Fig. Phylogram generated from RAxML analysis based on combined ITS, TUB2 and tef1 sequences of all the accepted species of Pestalotiopsis. Related sequences were obtained from GenBank. Seventy-nine taxa are included in the analyses, which comprise 1581 characters including gaps. The tree was rooted in Neopestalotiopsis cubana (CBS 600.96) and N. saprophytica (MFLUCC 12-0282). Tree topology of the ML analysis was similar to the BYPP and MP. The best scoring RAxML tree with a final likelihood value of -12269.881063 is presented. The matrix had 763 distinct alignment patterns, with 15.79% of undetermined characters or gaps. Estimated base frequencies were as follows; A = 0.234129, C = 0.293516, G = 0.211518, T = 0.260837; substitution rates AC = 1.189917, AG = 3.402399, AT = 1.153875, CG = 1.001451, CT = 4.301074, GT = 1.000000; gamma distribution shape parameter α = 0.283001. The maximum parsimonious dataset consisted of 948 constant, 450 parsimony-informative and 183 parsimony-uninformative characters.
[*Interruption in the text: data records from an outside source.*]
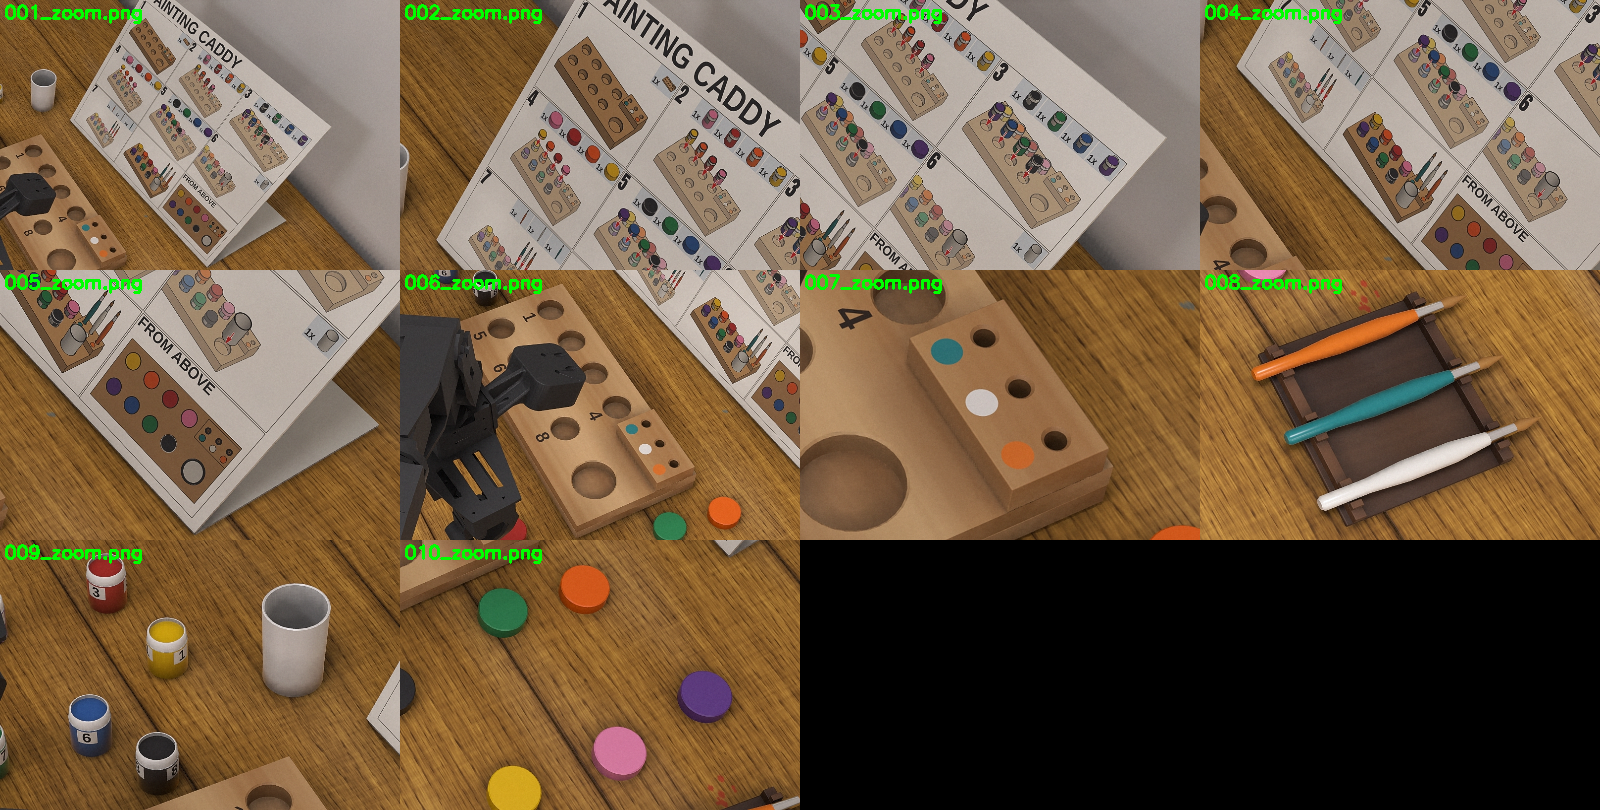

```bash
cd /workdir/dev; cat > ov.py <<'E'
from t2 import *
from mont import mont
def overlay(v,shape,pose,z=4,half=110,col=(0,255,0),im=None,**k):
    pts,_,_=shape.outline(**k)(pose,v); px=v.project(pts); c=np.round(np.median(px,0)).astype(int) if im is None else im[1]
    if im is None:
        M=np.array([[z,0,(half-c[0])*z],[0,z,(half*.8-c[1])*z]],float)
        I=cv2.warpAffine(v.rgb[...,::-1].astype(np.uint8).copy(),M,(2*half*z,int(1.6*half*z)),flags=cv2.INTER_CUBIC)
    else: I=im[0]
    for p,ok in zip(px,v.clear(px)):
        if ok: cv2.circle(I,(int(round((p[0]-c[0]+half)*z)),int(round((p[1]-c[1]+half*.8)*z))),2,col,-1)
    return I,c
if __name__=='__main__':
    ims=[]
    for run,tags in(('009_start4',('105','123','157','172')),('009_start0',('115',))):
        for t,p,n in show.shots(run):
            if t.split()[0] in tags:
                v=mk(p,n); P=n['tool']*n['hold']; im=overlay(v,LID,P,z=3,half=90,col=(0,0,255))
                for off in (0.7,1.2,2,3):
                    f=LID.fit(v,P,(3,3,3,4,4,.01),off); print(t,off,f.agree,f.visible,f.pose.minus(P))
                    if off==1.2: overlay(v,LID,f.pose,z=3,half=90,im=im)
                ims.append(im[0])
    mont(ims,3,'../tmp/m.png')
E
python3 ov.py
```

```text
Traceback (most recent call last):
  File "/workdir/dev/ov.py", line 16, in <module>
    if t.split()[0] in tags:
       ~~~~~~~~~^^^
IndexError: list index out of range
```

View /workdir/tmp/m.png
The parsimony analysis of the data matrix resulted in the maximum of ten equally most parsimonious trees with a length of 1962 steps (CI = 0.498, RI = 0.697, RC = 0.347, HI = 0.502) in the first tree. RAxML and maximum parsimony bootstrap support value ≥50% and BYPP ≥0.90 values are shown near the nodes. The scale bar indicates 10 changes per site. The ex-type strains are in bold.